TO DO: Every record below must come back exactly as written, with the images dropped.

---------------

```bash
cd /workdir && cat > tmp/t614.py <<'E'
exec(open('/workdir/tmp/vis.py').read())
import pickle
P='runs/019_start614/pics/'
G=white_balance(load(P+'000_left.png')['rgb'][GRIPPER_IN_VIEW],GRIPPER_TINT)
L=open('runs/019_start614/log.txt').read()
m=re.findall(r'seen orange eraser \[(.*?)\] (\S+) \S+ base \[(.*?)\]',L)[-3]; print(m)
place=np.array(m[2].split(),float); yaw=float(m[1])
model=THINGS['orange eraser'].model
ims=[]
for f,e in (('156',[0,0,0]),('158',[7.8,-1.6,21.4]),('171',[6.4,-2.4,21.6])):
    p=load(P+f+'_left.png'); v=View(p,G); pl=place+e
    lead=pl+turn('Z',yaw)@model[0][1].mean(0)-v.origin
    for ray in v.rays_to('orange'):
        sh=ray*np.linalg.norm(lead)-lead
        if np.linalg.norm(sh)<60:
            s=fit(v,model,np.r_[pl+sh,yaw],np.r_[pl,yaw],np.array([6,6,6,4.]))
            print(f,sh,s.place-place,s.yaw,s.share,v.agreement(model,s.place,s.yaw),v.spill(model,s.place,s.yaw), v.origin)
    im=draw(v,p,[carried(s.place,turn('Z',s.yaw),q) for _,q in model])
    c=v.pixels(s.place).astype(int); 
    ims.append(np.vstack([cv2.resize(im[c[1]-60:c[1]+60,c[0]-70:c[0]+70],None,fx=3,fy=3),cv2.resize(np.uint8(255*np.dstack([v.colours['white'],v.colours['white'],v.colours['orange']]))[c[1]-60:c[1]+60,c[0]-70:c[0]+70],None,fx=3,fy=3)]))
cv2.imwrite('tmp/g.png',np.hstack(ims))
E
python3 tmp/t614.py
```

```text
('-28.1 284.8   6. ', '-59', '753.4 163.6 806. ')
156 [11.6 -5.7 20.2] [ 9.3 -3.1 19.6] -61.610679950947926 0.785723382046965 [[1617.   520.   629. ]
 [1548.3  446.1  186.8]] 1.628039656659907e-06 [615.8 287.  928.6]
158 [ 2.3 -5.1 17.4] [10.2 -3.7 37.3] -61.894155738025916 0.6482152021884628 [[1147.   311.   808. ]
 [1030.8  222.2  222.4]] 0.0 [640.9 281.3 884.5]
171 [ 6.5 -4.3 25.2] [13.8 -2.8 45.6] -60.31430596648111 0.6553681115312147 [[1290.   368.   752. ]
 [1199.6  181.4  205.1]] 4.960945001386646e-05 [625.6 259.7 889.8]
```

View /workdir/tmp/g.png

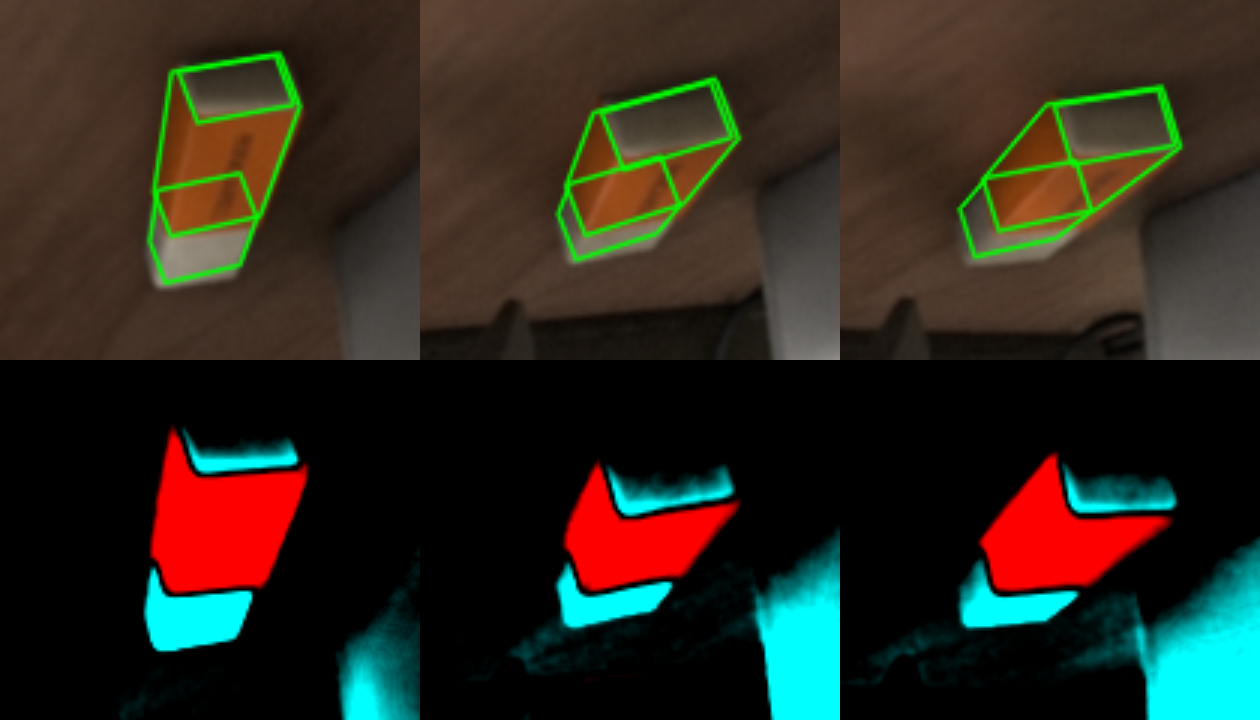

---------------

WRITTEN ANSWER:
```bash
cd /workdir && cat > tmp/t614.py <<'E'
exec(open('/workdir/tmp/vis.py').read())
import pickle
P='runs/019_start614/pics/'
G=white_balance(load(P+'000_left.png')['rgb'][GRIPPER_IN_VIEW],GRIPPER_TINT)
L=open('runs/019_start614/log.txt').read()
m=re.findall(r'seen orange eraser \[(.*?)\] (\S+) \S+ base \[(.*?)\]',L)[-3]; print(m)
place=np.array(m[2].split(),float); yaw=float(m[1])
model=THINGS['orange eraser'].model
ims=[]
for f,e in (('156',[0,0,0]),('158',[7.8,-1.6,21.4]),('171',[6.4,-2.4,21.6])):
    p=load(P+f+'_left.png'); v=View(p,G); pl=place+e
    lead=pl+turn('Z',yaw)@model[0][1].mean(0)-v.origin
    for ray in v.rays_to('orange'):
        sh=ray*np.linalg.norm(lead)-lead
        if np.linalg.norm(sh)<60:
            s=fit(v,model,np.r_[pl+sh,yaw],np.r_[pl,yaw],np.array([6,6,6,4.]))
            print(f,sh,s.place-place,s.yaw,s.share,v.agreement(model,s.place,s.yaw),v.spill(model,s.place,s.yaw), v.origin)
    im=draw(v,p,[carried(s.place,turn('Z',s.yaw),q) for _,q in model])
    c=v.pixels(s.place).astype(int); 
    ims.append(np.vstack([cv2.resize(im[c[1]-60:c[1]+60,c[0]-70:c[0]+70],None,fx=3,fy=3),cv2.resize(np.uint8(255*np.dstack([v.colours['white'],v.colours['white'],v.colours['orange']]))[c[1]-60:c[1]+60,c[0]-70:c[0]+70],None,fx=3,fy=3)]))
cv2.imwrite('tmp/g.png',np.hstack(ims))
E
python3 tmp/t614.py
```

```text
('-28.1 284.8   6. ', '-59', '753.4 163.6 806. ')
156 [11.6 -5.7 20.2] [ 9.3 -3.1 19.6] -61.610679950947926 0.785723382046965 [[1617.   520.   629. ]
 [1548.3  446.1  186.8]] 1.628039656659907e-06 [615.8 287.  928.6]
158 [ 2.3 -5.1 17.4] [10.2 -3.7 37.3] -61.894155738025916 0.6482152021884628 [[1147.   311.   808. ]
 [1030.8  222.2  222.4]] 0.0 [640.9 281.3 884.5]
171 [ 6.5 -4.3 25.2] [13.8 -2.8 45.6] -60.31430596648111 0.6553681115312147 [[1290.   368.   752. ]
 [1199.6  181.4  205.1]] 4.960945001386646e-05 [625.6 259.7 889.8]
```

View /workdir/tmp/g.png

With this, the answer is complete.